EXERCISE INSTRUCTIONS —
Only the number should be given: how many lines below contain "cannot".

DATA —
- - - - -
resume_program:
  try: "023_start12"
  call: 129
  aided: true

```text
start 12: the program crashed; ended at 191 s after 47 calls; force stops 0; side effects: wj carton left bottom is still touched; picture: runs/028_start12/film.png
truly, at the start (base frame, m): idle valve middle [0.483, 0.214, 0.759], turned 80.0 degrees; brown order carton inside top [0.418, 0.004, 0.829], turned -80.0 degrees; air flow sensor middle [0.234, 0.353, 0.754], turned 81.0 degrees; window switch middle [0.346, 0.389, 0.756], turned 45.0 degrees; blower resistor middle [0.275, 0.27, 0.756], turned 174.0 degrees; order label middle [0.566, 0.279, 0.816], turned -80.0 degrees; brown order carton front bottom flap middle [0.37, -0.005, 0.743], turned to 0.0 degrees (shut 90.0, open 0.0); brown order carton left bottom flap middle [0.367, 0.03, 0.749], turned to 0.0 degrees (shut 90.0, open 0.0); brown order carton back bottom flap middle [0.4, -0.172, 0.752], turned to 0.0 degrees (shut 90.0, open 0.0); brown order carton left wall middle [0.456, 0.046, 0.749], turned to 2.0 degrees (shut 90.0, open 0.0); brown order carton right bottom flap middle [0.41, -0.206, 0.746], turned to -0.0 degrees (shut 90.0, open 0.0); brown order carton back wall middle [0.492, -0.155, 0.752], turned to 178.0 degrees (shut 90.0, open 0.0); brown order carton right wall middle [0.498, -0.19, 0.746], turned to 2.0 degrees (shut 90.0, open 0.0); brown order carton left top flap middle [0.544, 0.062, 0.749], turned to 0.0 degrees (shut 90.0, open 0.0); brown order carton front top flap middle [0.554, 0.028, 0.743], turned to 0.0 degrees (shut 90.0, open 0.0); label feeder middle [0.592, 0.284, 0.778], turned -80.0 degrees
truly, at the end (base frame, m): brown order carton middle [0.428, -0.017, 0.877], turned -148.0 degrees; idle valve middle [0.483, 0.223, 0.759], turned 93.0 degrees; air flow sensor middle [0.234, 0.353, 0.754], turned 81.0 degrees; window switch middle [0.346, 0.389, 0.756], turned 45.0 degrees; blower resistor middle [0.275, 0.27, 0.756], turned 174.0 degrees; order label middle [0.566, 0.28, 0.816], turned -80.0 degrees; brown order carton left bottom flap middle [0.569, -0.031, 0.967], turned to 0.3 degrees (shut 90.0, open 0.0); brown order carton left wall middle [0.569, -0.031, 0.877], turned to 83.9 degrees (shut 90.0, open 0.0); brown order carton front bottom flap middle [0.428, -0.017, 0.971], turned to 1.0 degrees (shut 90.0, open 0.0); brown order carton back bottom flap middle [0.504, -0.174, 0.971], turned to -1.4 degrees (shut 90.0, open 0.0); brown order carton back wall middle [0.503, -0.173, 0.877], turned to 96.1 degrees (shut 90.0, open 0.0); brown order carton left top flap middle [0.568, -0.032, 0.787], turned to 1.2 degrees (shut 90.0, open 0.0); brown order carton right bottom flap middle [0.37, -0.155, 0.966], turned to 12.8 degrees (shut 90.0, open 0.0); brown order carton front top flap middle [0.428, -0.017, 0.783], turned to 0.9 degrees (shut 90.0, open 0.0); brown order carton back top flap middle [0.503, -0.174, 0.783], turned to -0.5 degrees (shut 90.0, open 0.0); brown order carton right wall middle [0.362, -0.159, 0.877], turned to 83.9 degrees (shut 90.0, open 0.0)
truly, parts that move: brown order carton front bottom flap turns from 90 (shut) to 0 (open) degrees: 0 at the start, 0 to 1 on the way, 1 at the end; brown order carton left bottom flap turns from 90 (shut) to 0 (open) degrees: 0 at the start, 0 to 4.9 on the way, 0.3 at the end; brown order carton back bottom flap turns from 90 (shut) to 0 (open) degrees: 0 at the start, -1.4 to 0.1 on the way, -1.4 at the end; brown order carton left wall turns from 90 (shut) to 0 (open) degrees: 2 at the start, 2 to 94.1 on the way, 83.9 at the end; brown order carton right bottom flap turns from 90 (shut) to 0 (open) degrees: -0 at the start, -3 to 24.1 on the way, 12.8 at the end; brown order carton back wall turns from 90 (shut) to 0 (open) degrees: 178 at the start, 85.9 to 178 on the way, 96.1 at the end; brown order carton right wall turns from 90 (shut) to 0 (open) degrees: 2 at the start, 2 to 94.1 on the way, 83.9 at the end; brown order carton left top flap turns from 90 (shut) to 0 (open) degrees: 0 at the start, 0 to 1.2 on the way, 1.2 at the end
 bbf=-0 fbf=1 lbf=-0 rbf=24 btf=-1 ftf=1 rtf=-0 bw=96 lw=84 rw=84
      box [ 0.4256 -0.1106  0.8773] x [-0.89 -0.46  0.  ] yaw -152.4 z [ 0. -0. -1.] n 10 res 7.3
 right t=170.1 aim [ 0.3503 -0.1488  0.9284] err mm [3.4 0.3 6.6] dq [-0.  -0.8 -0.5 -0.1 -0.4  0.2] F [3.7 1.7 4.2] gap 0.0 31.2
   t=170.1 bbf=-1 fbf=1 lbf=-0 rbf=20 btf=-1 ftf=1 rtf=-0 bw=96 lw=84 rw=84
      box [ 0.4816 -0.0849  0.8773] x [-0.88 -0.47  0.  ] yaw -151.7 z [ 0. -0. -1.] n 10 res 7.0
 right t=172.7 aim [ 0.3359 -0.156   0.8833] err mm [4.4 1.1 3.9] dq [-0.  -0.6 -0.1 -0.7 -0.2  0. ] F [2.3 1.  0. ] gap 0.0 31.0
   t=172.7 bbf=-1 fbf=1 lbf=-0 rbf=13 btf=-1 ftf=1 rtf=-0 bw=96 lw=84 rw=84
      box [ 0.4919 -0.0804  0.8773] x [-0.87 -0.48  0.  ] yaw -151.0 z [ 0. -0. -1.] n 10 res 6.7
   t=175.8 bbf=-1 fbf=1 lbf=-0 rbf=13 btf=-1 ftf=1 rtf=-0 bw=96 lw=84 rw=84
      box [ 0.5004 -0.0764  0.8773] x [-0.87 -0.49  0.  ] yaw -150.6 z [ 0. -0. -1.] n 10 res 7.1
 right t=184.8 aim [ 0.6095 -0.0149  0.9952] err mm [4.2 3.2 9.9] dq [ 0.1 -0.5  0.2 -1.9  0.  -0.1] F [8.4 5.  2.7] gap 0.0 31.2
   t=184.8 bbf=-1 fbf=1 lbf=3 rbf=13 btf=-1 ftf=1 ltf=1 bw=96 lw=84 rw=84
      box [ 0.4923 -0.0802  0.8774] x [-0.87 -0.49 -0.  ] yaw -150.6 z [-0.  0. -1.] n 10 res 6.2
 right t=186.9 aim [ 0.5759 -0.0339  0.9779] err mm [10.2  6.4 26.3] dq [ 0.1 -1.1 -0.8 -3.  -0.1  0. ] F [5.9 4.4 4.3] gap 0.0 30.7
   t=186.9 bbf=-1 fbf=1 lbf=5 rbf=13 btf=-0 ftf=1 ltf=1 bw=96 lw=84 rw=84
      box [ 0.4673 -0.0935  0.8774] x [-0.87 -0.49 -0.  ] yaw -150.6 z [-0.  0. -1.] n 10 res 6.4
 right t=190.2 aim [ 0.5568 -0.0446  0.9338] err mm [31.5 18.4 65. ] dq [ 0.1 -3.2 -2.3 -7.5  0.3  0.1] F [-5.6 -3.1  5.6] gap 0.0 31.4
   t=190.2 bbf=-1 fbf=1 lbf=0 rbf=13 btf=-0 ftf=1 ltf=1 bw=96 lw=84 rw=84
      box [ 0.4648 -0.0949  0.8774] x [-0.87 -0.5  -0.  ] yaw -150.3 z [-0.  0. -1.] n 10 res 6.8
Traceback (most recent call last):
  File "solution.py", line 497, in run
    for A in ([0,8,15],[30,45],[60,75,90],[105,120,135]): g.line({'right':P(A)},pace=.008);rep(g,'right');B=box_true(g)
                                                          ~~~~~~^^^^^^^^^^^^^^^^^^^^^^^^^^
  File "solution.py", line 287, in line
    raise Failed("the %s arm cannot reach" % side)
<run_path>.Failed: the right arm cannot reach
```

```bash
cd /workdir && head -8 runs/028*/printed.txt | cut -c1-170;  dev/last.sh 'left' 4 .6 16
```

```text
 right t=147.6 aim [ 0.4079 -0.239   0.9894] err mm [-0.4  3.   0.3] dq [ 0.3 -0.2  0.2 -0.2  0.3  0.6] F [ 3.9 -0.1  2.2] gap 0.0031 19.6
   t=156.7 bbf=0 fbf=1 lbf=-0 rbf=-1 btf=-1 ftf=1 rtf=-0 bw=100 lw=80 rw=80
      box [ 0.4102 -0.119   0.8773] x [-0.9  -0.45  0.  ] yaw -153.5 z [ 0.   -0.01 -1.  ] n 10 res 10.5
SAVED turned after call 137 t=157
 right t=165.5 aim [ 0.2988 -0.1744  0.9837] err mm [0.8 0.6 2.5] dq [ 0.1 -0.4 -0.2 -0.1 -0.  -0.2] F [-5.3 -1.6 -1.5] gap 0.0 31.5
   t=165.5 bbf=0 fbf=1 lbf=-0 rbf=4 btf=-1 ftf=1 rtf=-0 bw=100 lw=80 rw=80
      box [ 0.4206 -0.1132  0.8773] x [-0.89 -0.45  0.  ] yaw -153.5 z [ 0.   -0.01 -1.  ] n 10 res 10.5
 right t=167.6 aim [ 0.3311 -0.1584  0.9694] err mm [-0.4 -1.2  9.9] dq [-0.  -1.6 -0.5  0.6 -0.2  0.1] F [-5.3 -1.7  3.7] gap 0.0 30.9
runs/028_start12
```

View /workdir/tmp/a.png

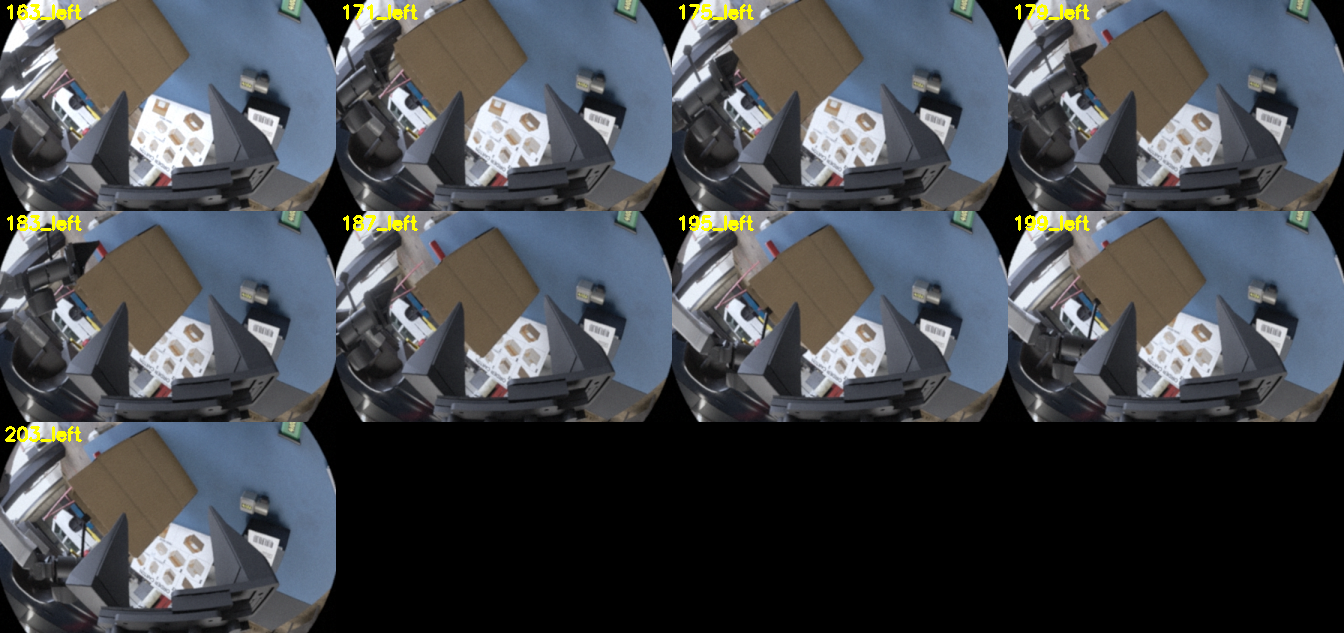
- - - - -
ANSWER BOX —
2